Mary O’Hara, Singer and Harpist: A Retrospective

October 1, 2009 – April 10, 2010


The exhibit, Mary O’Hara, Singer and Harpist: A Retrospective, honors the recent donation of the Mary O’Hara Papers to the Irish Music Archives of the John J. Burns Library, Boston College. 


An artist of international renown, Mary O'Hara has appeared on many of the world's major stages, including Royal Albert Hall, New York's Carnegie Hall, Sydney Opera House, and Toronto's Roy Thompson Hall. This exhibit celebrates the life and work of Mary O’Hara, featuring posters, recordings, correspondence, and books selected from the Mary O’Hara Papers. 

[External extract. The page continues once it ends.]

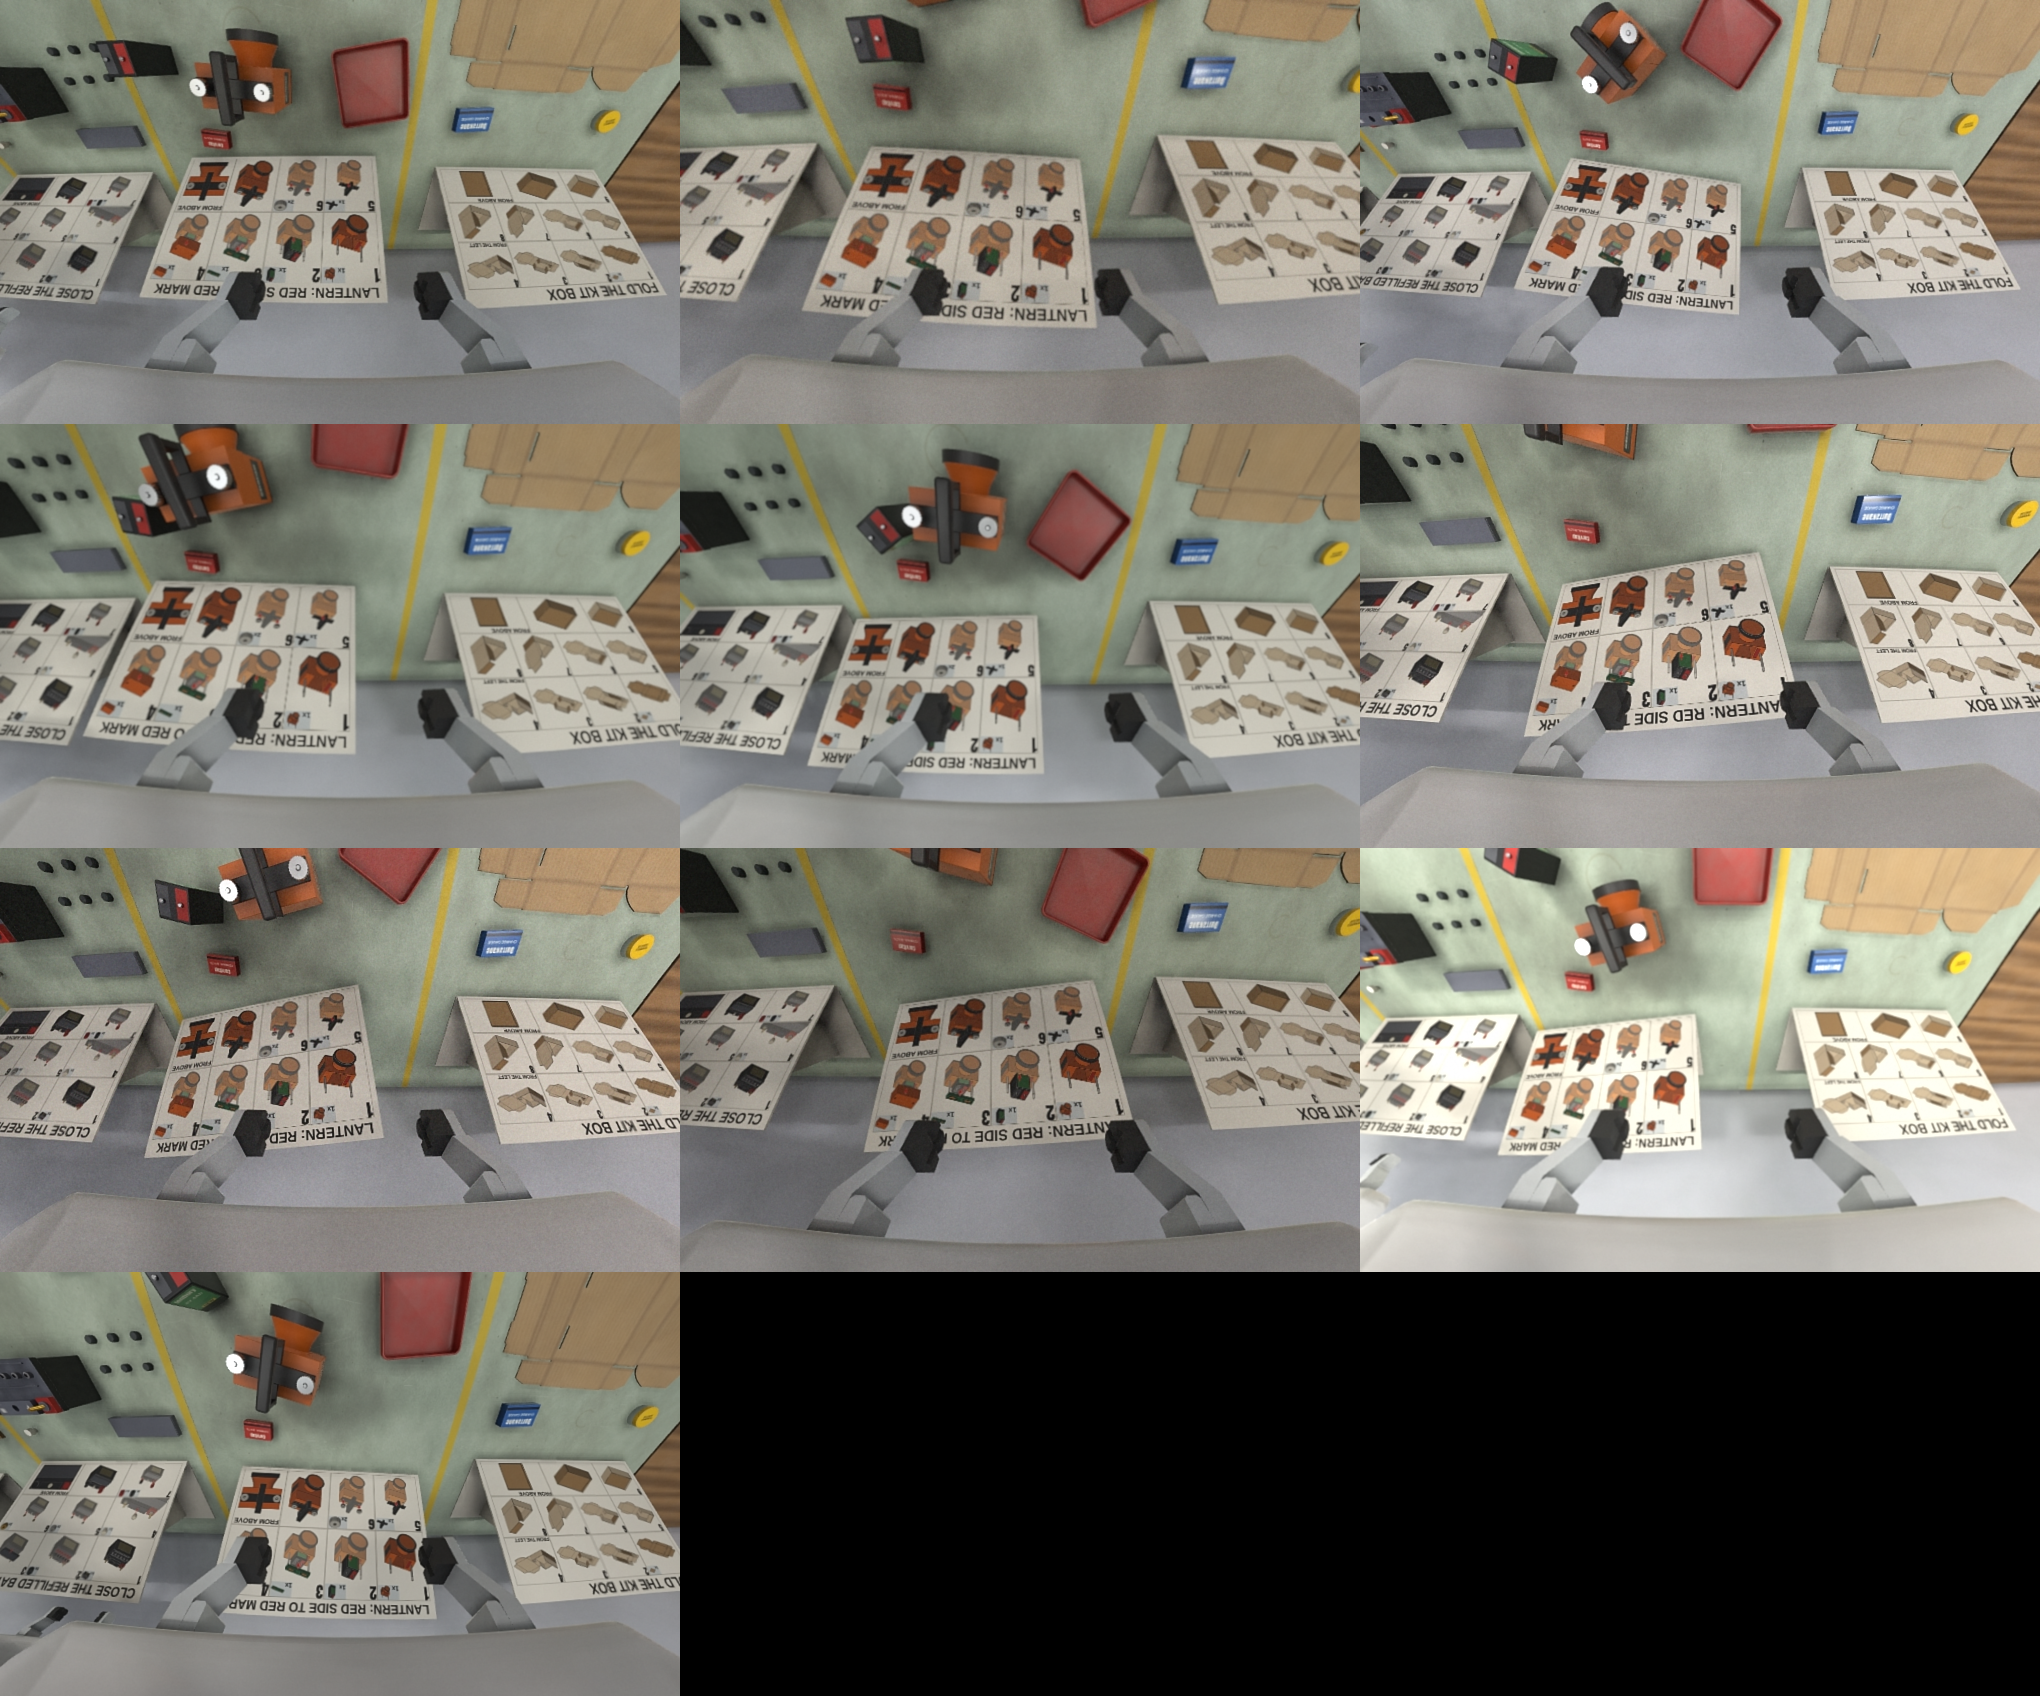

Mary O’Hara was born in County Sligo, Ireland and first achieved international fame in the 1950s and 1960s with a series of landmark recordings and a television series on BBC-TV.  Her performances revived the tradition of the Irish harp as an accompanying instrument -- a tradition dead in Ireland by the 1950s.  Liam Clancy in his 2002 autobiography, Memoirs of an Irish Troubadour, has written how Mary O'Hara’s music inspired him and others of the “folk revival” period of the early 1960s.  In 1956 she married the American poet Richard Selig, a Rhodes Scholar at Oxford, and they planned to live in the United States.  Following his untimely death fifteen months into their marriage, she left behind her musical career for life as a contemplative nun.  She left the monastery twelve years later, and in 1974 resumed recording and performing, appearing in major concert halls around the world to great acclaim. In 1994 she retired from singing and in 1996 she accompanied her husband Dr. Padraig O’Toole to work in Africa for six years.  A musical play about Ms. O'Hara's life called Harp on the Willow was produced in Australia in 2004 and 2007.  She currently resides with her husband in England.

Ms. O'Hara's papers include promotional materials, business correspondence, recordings, sheet music, books, and other items. Selected items are on display in the Irish Room and the Francis Thompson Room of the Burns Library.